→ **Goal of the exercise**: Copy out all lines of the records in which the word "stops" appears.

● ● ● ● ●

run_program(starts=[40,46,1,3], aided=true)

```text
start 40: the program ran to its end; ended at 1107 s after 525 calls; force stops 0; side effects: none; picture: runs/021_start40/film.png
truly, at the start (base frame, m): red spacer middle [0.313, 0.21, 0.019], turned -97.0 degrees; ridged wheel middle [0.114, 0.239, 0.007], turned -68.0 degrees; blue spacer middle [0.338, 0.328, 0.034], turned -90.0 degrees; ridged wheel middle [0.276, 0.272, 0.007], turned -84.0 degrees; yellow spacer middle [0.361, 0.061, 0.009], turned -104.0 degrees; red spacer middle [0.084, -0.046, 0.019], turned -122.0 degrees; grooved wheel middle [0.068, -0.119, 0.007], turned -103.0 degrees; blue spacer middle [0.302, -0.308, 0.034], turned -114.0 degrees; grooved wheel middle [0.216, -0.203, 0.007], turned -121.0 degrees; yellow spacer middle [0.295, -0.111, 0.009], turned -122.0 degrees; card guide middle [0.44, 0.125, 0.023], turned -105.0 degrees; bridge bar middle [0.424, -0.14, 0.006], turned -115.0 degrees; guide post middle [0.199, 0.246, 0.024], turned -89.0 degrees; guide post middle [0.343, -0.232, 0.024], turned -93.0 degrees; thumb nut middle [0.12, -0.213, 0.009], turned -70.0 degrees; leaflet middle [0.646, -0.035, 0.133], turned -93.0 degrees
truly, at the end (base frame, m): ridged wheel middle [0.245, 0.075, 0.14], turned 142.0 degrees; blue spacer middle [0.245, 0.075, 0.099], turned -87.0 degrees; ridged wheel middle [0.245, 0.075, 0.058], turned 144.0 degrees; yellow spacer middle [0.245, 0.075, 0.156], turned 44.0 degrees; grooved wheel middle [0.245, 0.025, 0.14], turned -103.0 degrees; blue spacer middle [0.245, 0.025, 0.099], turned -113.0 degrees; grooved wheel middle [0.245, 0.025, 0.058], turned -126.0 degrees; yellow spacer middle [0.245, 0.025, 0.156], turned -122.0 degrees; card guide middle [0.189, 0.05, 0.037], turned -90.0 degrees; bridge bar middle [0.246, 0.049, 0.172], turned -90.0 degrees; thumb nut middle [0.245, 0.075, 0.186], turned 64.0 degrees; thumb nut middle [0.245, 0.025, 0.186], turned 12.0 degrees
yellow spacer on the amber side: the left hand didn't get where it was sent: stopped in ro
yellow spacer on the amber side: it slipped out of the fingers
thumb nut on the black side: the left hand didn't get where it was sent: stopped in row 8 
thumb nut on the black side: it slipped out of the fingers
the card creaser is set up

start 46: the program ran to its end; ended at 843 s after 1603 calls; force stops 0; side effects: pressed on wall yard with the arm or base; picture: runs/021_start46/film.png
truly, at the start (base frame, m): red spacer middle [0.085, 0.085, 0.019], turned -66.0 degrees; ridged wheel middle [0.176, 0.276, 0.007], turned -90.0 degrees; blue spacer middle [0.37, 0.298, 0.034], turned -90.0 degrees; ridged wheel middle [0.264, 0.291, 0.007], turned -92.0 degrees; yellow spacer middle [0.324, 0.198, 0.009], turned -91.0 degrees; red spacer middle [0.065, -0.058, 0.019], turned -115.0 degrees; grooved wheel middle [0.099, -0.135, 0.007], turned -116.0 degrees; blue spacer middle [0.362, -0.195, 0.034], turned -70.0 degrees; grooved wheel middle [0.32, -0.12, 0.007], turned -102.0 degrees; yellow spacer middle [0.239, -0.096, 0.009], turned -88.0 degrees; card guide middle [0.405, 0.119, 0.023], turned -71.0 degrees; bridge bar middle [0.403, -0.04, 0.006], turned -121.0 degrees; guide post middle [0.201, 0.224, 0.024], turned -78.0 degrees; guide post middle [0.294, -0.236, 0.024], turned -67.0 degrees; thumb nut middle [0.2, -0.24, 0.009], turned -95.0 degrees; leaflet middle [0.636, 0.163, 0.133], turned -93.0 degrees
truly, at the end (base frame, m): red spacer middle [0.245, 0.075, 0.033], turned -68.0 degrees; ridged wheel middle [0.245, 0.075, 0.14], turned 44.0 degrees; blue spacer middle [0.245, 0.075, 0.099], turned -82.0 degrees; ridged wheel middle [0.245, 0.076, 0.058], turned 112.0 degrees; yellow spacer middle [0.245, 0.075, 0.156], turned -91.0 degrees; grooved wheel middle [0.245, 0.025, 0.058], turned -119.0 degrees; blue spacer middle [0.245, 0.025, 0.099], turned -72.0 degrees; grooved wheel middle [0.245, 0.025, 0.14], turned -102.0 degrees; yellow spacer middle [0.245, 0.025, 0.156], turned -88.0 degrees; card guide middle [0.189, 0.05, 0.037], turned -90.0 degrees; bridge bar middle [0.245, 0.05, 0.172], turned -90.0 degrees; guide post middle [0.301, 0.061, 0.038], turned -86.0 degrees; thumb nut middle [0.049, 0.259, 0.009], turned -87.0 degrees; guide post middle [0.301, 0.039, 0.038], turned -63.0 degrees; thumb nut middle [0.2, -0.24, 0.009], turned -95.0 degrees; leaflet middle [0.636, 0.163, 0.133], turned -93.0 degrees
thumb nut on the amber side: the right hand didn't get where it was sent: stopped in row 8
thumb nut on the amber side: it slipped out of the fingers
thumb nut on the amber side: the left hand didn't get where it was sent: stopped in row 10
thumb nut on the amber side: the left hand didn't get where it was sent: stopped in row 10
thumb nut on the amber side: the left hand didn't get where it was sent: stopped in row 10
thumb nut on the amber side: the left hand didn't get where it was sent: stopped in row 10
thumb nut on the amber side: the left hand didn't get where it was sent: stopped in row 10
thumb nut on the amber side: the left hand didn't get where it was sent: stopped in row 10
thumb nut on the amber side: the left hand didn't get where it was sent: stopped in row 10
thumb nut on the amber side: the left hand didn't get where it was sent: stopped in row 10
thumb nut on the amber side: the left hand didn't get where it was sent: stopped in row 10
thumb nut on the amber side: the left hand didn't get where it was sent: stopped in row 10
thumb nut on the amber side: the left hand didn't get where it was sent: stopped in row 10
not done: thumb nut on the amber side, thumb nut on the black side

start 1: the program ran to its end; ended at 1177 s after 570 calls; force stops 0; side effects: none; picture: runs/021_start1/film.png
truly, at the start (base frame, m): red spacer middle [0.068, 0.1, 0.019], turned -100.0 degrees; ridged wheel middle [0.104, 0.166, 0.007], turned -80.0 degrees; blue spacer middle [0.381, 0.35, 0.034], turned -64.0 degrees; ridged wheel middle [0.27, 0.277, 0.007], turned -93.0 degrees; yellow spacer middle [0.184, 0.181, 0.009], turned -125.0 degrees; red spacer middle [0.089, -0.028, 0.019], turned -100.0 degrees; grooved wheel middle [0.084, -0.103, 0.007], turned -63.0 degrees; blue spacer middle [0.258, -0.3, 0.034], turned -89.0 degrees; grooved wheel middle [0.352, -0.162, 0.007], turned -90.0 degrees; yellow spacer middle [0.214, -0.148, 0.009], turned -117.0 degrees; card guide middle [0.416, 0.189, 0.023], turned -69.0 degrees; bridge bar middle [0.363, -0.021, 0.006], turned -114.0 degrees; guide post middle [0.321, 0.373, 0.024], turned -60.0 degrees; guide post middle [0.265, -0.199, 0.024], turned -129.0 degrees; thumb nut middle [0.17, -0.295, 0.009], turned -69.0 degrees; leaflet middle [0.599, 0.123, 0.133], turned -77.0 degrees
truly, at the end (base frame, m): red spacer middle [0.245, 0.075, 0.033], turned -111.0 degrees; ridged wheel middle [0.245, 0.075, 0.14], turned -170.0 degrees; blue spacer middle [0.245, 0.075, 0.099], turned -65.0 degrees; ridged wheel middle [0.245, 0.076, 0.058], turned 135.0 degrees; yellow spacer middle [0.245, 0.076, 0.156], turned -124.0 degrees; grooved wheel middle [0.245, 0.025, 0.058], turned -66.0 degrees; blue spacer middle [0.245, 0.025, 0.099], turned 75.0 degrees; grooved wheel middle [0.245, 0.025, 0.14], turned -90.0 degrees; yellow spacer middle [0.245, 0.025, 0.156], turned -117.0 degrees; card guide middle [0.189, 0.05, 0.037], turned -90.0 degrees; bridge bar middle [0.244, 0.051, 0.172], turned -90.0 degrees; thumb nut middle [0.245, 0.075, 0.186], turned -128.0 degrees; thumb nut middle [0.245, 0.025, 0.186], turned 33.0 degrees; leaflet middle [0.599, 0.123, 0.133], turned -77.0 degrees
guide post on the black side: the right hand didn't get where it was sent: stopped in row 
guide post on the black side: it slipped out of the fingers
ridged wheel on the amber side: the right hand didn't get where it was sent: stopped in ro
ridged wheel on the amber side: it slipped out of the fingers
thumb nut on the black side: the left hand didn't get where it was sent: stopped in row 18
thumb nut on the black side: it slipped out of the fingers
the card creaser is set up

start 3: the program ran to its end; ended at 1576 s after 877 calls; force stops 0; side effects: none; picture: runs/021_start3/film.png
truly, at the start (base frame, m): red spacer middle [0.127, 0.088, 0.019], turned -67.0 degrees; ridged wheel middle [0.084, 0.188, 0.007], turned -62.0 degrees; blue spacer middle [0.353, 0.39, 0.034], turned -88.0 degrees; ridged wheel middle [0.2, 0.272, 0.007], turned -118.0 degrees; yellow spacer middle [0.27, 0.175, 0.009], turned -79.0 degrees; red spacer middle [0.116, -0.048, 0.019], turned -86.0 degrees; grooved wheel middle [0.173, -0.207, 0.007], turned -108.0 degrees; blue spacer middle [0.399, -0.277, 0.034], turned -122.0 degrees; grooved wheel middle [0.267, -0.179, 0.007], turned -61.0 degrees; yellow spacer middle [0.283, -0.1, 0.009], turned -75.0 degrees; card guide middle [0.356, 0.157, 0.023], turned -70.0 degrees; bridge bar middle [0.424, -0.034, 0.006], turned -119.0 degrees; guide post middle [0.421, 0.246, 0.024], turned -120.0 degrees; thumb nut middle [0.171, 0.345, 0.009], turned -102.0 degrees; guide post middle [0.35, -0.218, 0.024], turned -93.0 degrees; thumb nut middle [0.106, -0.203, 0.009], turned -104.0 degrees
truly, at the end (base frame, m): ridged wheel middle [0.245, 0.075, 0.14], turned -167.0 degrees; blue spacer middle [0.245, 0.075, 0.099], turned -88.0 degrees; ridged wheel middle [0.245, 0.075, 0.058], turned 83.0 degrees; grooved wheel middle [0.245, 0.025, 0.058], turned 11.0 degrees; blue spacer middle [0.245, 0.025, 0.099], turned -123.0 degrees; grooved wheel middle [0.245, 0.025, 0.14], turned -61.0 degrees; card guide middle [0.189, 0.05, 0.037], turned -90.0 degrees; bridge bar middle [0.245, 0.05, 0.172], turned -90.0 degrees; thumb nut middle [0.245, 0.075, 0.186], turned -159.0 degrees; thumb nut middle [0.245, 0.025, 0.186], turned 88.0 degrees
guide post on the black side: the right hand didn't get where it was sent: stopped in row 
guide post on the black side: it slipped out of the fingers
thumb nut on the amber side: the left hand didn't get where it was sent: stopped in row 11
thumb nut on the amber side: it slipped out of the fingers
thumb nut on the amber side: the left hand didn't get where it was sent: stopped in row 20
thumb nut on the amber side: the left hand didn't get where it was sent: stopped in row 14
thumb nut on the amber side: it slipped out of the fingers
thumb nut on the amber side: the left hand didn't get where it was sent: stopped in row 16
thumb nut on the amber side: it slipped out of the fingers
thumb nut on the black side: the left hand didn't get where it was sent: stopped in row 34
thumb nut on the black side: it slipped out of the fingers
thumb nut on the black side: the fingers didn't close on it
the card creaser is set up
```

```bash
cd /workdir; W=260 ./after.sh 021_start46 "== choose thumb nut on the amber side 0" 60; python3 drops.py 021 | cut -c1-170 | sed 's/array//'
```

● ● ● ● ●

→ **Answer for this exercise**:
start 40: the program ran to its end; ended at 1107 s after 525 calls; force stops 0; side effects: none; picture: runs/021_start40/film.png
start 46: the program ran to its end; ended at 843 s after 1603 calls; force stops 0; side effects: pressed on wall yard with the arm or base; picture: runs/021_start46/film.png
start 1: the program ran to its end; ended at 1177 s after 570 calls; force stops 0; side effects: none; picture: runs/021_start1/film.png
start 3: the program ran to its end; ended at 1576 s after 877 calls; force stops 0; side effects: none; picture: runs/021_start3/film.png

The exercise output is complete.